Terampas

15.9K 1K 31
                                    

Kaca toilet memantulkan bayangan wajahku. Berantakan. Ya, aku bingung dengan perasaanku sendiri. Gana tak pernah seperti itu sebelumnya. Saat ia menjadi murid baru, banyak yang ingin berkenalan dengannya. Terlebih kaum hawa. Dan sikapnya terlampau biasa saja.

Melihatnya tadi, efeknya sungguh luar biasa. Aku tahu, mungkin banyak yang menganggapku remeh. Terkesan berdrama, berlebihan, dan apalah itu, aku tak pernah peduli. Yang ada sekarang hanyalah rasa sakit yang berlebih. Biarlah mereka menganggapku begitu, mereka tak pernah tahu bagaimana perasaanku.

Aku menghapus air mataku. Aku tak sanggup berbicara sepatah katapun, terlalu lama aku menangis. Seperempat jam aku berada disini. Aku membasuh mukaku, aku merasa sudah tenang, namun masih sesenggukan. Beberapa menit aku terdiam, setelah kurasa aku sangat tenang, aku melangkahkan kaki menuju kelas.

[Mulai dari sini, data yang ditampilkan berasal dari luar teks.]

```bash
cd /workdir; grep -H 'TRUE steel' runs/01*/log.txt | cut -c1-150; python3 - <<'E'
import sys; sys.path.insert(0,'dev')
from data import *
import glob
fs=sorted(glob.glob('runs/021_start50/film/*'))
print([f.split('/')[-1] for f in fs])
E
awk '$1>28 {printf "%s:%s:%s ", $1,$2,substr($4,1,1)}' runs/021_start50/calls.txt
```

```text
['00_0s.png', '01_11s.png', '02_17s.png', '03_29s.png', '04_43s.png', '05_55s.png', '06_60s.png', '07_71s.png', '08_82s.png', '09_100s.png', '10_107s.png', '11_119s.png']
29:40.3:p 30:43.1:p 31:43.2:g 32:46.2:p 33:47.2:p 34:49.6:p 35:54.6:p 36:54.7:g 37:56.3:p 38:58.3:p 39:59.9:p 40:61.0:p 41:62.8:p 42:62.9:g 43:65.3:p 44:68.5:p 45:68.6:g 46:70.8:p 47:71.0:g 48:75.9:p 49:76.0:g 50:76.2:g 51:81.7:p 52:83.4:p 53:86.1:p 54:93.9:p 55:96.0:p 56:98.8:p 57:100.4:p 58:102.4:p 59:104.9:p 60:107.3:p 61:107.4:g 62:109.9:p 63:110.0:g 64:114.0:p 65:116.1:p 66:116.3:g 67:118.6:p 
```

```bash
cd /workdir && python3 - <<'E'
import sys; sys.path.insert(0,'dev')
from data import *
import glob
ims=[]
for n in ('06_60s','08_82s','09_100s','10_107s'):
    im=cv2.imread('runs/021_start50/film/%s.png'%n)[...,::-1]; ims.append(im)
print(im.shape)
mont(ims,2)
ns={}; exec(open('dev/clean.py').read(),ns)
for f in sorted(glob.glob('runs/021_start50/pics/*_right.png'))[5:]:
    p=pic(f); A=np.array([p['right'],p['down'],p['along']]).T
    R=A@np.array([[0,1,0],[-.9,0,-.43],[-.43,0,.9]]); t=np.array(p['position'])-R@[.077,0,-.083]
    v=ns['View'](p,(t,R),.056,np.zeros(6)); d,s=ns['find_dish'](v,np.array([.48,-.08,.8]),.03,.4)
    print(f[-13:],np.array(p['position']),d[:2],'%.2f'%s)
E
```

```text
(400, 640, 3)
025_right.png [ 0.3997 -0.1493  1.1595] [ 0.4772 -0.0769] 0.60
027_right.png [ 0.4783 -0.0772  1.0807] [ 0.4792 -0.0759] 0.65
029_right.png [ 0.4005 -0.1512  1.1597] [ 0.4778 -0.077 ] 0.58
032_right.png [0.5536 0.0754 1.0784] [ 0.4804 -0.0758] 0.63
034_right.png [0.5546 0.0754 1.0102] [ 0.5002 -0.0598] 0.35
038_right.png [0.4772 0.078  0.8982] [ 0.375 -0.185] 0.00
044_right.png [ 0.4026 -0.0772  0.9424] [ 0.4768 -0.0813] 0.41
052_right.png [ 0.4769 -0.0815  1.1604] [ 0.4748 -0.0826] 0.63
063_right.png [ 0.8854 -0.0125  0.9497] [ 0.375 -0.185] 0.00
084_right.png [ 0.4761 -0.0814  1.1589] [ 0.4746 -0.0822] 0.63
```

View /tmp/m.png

Aku mengetuk pintu kelas, semua mata menuju padaku. Aku tak mempedulikannya. Bu Fatimah mempersilakanku masuk. Akupun mengangguk dan berjalan menuju bangkuku, tanpa menatap Gana. Aku tahu ia memperhatikanku, namun sudahlah, aku tak ingin ia merasa bersalah.

Pelajaran berlangsung, aku mencoba memforsir fokusku terhadap materi yang diberikan Bu Fatimah.

"Al," panggil Aruna sambil menyikut lenganku.

Aku hanya berdehem.

"Kamu tidak apa-apa, kan?" bisiknya.

Aku tersenyum dan menggeleng.

"Baiklah, kalau kamu punya masalah, cerita saja padaku. Aku siap menjadi pendengar sekaligus tempat curhatmu."

"Terima kasih."

Aruna mengangguk lalu kembali fokus dengan papan tulis. Aku benar-benar tak bisa fokus, aku mencoba mengalihkan fokusku. Aku mencoret-coret bagian belakang buku tulis, tidak berguna memang, tetapi setidaknya mampu mengisi waktu bosanku.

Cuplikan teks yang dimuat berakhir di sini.